Dünya Bankası, Uluslararası İmar ve Kalkınma Bankası (IBRD) aracılığıyla, bugüne kadar doğal afetlerin yol açtığı zararları hafifletmek amacıyla yaklaşık 568 milyon dolar tutarında sigorta ödemesi gerçekleştirdi. Afet tahvillerinin büyük bir bölümü Pasifik ve Karayip bölgelerindeki ülkeleri kapsadı. Kuraklık tahvili ise, yatırımcılara kuraklık riskine karşı koruma sağlamayı amaçlıyor. Bu tahviller, özellikle kuraklık riski yüksek olan bölgelerde faaliyet gösteren tarım şirketleri veya su yönetimiyle ilgili kurumlar tarafından kullanılabilecek. Dünya Bankası’nın Sürdürülebilir Kalkınma için Baş Ekonomisti Richard Damania, yetersiz yağışların “yeni normal” olma yolunda hızla ilerlediğini söylüyor.

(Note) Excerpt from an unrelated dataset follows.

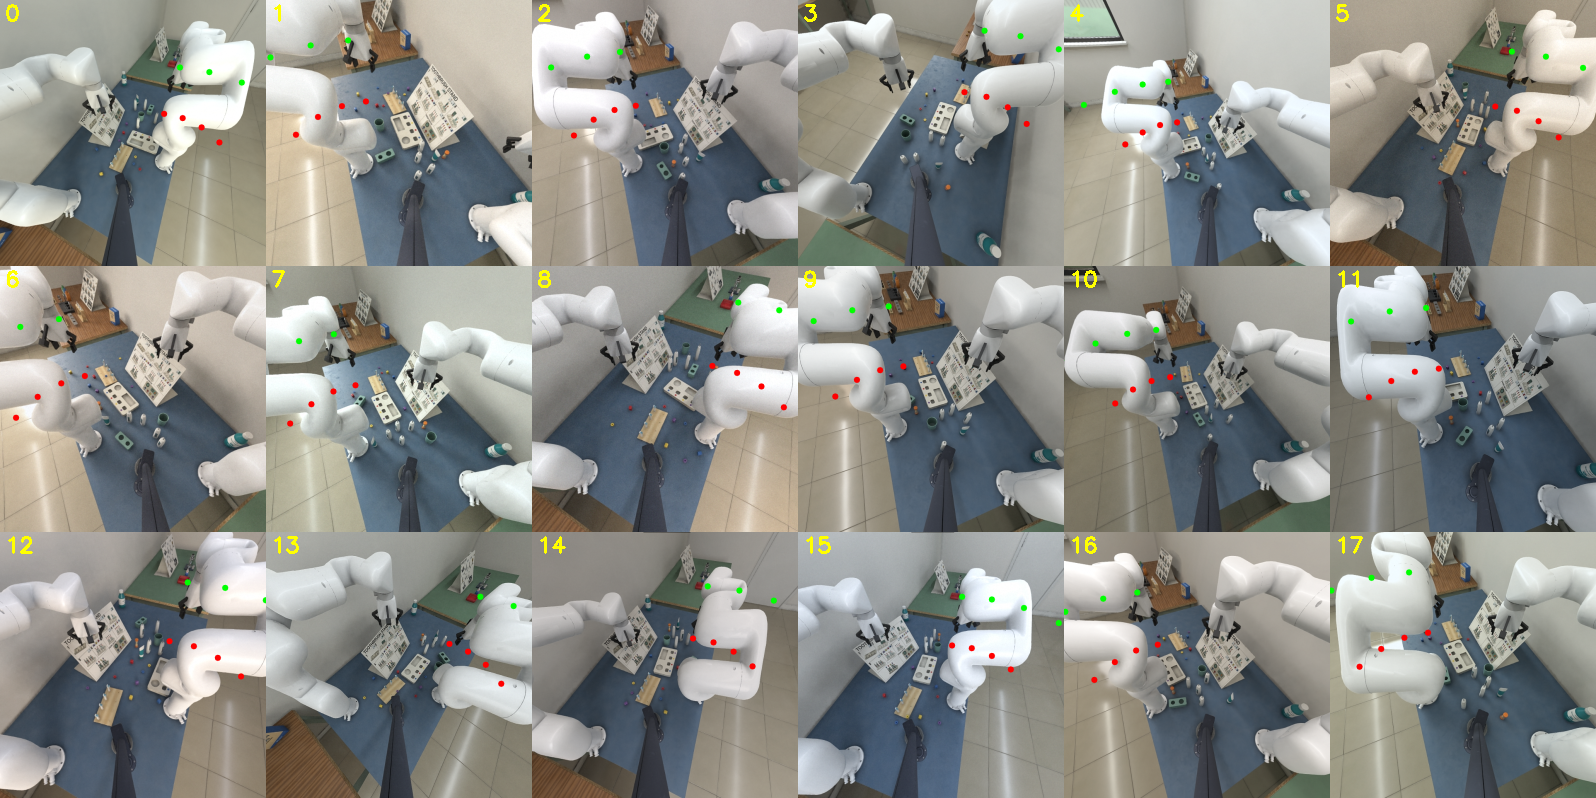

Kuraklık 50 yılda yüzde 233 arttı

Son yarım yüzyılda, aşırı kuraklık ve yağış dengesizliklerinin belirli bölgelerde yüzde 233 oranında arttığını ifade eden Damania, yaşanan kuraklık dönemlerinin aralıklı olması gerektiğini, ancak son dönemde aşırı sık bir şekilde meydana geldiğini ifade ediyor. Kuraklık artarken, ortalamanın üzerinde yağış alan bölgeler de hızla azalıyor. Damania şöyle devam ediyor: “Gözlemlerimiz, 21. yüzyılın sonlarına doğru aşırı kuraklıkla karşı karşıya kalan kara alanı ve nüfusun küresel olarak iki katına çıkabileceğine dair diğer bilimsel projeksiyonlarla tutarlı. Gelecekteki yağış projeksiyonları oldukça belirsiz olsa da, iklim değişikliği modelleri, yağışların artan sıcaklıklarla birlikte daha düzensiz ve aşırı hale geleceği konusunda hemfikir.”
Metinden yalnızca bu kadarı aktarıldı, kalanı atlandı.